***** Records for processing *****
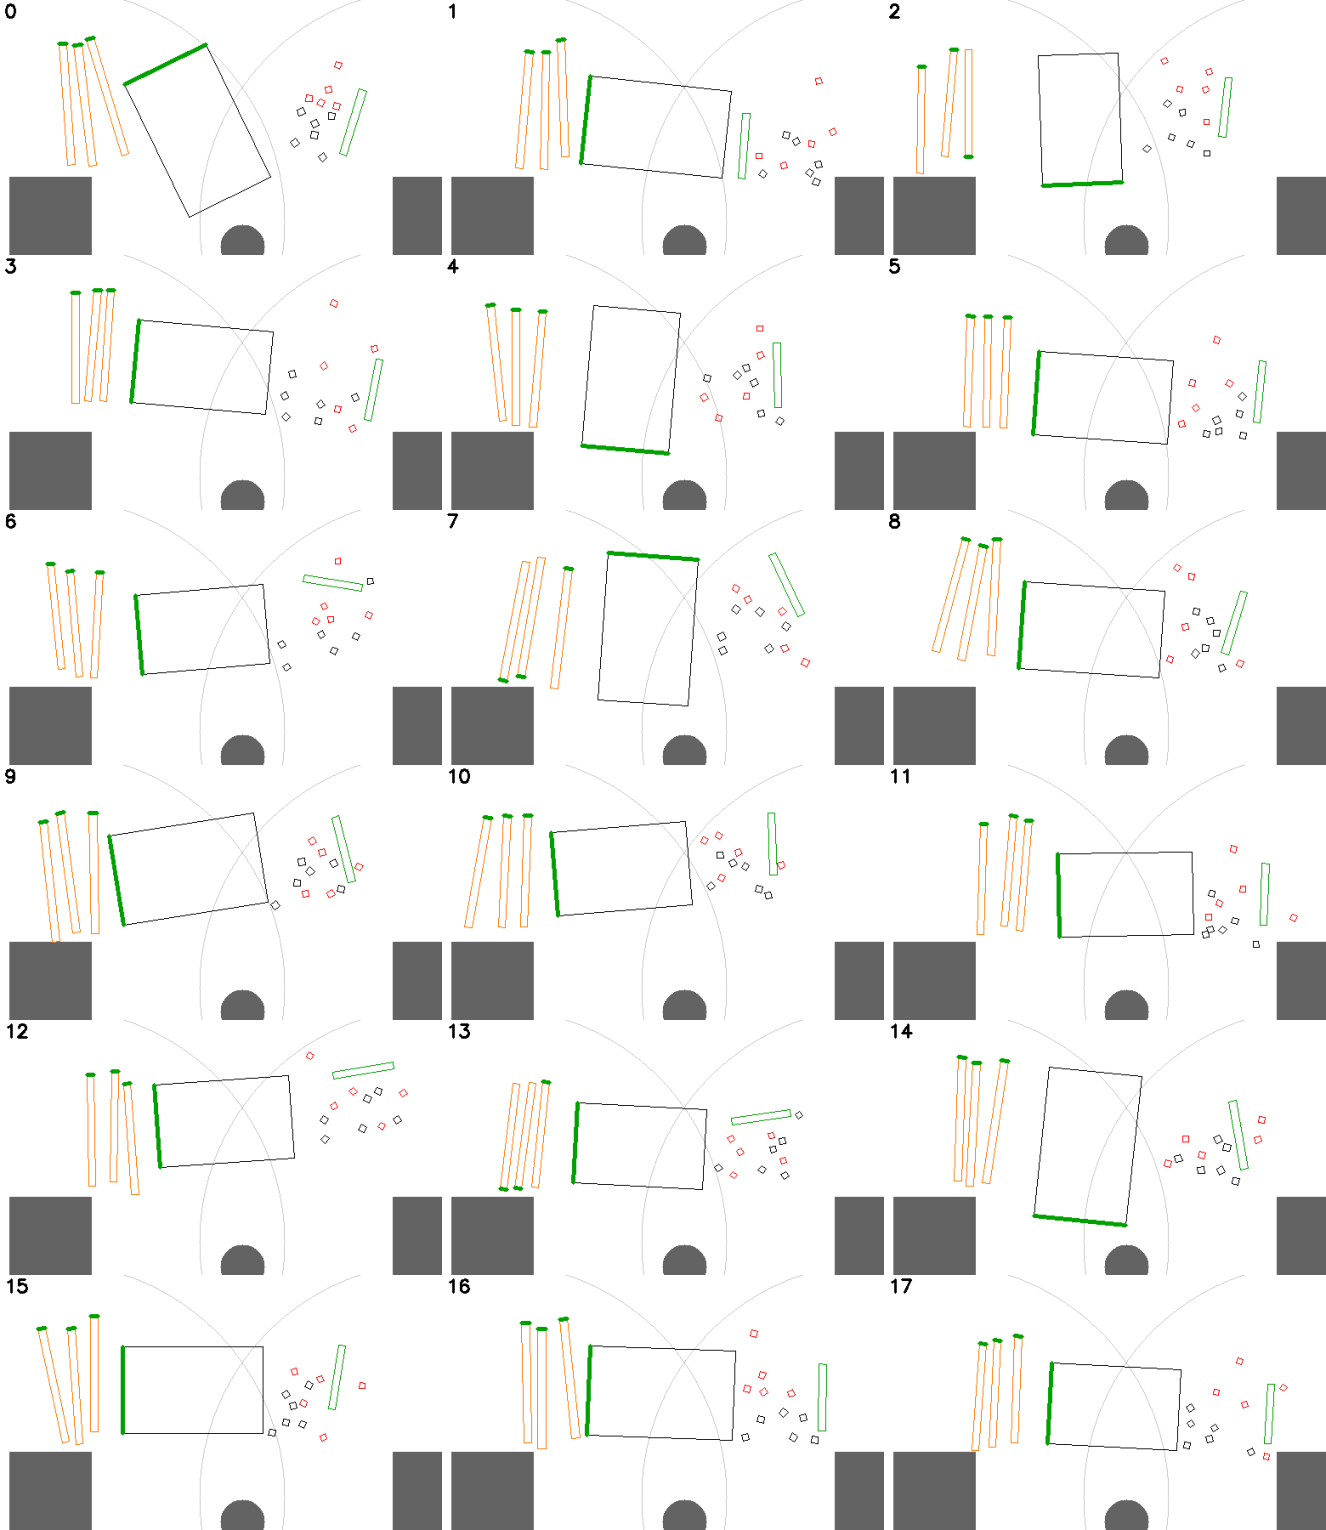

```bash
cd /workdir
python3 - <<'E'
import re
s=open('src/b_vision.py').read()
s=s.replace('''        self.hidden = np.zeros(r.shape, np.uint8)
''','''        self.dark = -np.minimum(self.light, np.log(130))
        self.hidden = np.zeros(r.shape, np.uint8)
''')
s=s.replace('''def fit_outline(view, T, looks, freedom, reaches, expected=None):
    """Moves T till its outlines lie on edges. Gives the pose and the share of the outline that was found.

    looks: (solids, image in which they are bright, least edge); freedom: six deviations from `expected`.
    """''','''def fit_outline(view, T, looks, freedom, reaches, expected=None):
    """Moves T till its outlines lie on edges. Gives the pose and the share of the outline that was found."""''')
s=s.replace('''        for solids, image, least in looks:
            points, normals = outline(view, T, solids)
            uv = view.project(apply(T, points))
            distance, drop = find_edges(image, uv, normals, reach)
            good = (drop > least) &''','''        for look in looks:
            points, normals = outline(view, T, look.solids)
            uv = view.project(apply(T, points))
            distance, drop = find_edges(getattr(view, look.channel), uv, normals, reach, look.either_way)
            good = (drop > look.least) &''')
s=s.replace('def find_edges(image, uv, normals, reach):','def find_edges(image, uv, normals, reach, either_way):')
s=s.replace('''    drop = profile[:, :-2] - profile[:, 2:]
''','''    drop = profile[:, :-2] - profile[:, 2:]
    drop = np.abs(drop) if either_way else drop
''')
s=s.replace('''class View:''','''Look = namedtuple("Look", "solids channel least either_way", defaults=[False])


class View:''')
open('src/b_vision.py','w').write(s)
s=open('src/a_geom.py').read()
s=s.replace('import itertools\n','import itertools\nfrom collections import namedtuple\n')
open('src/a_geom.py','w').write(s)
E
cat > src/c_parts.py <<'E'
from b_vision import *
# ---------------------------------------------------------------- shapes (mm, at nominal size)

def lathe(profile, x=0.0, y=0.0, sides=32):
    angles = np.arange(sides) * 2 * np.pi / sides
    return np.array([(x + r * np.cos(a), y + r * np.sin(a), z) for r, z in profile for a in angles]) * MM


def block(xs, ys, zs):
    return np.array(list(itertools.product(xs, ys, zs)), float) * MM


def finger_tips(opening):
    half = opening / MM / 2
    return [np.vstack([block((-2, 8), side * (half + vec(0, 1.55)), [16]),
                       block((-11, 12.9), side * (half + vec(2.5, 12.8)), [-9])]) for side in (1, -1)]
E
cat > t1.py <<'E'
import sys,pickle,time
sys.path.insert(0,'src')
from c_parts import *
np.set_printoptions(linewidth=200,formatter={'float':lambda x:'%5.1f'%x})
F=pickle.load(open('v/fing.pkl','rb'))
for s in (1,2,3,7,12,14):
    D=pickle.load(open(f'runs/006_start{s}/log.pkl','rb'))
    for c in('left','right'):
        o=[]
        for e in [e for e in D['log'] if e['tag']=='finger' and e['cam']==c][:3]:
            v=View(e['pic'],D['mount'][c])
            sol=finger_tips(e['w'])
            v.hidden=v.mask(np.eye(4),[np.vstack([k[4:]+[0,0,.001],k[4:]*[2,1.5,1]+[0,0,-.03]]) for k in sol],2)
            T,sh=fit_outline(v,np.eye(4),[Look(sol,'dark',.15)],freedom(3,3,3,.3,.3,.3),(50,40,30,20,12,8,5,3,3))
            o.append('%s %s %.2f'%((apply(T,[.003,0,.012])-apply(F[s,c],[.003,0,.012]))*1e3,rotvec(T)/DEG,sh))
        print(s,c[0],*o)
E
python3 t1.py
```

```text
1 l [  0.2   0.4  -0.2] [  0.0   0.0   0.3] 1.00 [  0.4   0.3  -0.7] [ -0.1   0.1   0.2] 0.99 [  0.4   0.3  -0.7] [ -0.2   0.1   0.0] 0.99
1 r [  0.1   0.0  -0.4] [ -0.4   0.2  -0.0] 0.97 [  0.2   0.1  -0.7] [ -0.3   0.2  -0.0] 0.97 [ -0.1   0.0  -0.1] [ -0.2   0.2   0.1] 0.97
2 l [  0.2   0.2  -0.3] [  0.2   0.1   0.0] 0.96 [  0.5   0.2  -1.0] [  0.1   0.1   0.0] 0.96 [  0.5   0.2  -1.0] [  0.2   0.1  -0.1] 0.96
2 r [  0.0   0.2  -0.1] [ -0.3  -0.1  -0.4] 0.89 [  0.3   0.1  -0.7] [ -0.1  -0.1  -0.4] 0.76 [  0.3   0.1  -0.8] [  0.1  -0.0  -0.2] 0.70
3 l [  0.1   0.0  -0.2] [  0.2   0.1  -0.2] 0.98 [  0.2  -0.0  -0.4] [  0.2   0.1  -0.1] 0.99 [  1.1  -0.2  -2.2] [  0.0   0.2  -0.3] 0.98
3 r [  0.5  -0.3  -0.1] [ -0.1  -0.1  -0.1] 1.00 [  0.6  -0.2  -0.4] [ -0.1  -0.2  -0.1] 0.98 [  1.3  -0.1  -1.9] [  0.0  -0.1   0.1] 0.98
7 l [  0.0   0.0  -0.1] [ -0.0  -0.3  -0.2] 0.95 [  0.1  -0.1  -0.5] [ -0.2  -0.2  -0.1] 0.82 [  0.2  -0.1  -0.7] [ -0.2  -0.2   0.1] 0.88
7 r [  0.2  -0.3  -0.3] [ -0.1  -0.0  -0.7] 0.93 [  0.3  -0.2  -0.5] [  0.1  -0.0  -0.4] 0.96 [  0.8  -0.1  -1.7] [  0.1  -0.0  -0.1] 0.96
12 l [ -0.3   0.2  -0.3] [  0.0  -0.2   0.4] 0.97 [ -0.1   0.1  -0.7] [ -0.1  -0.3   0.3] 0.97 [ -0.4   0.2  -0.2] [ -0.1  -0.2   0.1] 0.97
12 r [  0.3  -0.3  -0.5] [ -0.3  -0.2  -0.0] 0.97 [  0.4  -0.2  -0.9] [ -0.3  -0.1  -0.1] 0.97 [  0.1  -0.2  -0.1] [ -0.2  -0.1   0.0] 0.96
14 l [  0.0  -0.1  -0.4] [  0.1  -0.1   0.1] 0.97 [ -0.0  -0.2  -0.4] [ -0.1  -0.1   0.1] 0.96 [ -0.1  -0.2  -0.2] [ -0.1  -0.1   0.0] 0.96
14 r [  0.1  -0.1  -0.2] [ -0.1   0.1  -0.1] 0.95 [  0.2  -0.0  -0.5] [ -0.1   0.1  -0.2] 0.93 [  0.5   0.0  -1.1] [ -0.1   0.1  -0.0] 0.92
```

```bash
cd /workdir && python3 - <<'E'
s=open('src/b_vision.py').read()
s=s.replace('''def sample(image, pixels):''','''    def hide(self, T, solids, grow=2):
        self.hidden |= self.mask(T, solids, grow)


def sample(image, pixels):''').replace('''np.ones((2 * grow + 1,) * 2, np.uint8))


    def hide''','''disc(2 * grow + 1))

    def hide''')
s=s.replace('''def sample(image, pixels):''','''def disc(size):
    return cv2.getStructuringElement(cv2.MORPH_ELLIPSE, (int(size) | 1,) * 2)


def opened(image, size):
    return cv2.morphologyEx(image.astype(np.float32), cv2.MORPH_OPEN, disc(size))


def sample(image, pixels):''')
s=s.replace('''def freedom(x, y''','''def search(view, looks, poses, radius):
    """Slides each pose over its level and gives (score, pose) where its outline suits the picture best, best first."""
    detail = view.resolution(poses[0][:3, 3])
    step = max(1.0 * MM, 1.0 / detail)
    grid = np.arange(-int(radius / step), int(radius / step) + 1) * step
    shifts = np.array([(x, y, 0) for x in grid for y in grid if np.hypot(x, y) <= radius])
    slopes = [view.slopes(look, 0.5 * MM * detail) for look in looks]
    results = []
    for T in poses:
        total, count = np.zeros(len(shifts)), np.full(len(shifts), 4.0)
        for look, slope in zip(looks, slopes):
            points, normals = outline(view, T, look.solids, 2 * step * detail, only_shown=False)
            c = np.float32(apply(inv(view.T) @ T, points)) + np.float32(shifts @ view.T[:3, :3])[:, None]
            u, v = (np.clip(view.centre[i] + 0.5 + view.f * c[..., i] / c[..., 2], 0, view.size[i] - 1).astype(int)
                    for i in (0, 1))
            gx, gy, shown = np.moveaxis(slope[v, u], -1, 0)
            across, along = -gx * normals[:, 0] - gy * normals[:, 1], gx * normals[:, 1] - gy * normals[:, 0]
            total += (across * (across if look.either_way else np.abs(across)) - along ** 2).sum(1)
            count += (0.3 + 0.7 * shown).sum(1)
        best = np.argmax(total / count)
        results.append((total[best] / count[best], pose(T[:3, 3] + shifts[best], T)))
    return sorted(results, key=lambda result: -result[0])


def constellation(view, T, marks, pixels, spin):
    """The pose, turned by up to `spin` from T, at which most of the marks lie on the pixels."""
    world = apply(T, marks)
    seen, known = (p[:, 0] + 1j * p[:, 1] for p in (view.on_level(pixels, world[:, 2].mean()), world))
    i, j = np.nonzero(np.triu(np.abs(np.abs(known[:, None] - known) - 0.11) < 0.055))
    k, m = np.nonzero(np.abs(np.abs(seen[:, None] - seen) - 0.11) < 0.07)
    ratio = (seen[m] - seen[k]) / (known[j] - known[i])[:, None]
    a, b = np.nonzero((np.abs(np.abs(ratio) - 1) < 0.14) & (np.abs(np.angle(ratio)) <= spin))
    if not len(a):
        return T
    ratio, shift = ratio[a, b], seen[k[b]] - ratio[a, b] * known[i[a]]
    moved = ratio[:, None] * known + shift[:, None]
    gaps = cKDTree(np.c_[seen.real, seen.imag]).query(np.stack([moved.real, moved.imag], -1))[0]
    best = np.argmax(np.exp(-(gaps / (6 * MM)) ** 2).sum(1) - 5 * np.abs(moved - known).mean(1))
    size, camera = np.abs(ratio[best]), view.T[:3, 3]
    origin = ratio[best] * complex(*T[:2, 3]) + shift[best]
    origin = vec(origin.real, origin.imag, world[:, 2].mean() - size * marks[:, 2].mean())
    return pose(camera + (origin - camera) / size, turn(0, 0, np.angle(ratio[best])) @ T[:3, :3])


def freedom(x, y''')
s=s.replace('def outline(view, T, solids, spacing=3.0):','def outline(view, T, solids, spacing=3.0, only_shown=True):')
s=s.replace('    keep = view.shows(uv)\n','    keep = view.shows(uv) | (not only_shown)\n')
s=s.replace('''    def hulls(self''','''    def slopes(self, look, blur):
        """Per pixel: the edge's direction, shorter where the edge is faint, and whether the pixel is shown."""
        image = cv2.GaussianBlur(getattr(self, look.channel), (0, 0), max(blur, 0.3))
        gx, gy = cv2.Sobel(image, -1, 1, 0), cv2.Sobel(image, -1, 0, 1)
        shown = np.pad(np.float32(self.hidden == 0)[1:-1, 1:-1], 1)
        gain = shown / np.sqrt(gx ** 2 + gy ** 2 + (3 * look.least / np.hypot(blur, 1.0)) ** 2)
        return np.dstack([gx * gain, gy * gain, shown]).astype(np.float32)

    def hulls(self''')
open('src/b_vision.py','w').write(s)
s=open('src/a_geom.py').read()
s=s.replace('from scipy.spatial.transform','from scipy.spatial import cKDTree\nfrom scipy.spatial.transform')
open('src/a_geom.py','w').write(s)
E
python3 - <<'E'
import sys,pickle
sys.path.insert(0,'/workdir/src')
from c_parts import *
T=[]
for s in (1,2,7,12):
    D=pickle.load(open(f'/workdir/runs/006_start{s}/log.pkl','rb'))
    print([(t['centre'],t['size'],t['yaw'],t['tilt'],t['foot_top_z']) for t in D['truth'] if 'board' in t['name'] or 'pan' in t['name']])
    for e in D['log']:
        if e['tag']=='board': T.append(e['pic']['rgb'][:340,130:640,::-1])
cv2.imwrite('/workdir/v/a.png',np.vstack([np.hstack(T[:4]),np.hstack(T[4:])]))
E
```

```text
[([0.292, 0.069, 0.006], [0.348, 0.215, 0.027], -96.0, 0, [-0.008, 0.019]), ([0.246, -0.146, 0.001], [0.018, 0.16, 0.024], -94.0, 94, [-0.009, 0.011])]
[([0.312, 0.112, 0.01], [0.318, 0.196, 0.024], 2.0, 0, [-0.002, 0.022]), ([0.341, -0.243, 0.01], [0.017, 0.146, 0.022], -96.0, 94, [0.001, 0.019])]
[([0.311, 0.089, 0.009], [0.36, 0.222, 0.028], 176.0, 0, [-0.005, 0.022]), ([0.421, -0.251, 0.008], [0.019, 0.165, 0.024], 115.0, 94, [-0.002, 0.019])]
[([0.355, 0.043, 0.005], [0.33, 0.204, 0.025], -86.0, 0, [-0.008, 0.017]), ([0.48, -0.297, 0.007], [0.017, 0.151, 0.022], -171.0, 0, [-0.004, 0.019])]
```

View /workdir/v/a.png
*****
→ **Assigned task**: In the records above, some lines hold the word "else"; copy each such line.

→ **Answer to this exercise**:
    drop = np.abs(drop) if either_way else drop
            total += (across * (across if look.either_way else np.abs(across)) - along ** 2).sum(1)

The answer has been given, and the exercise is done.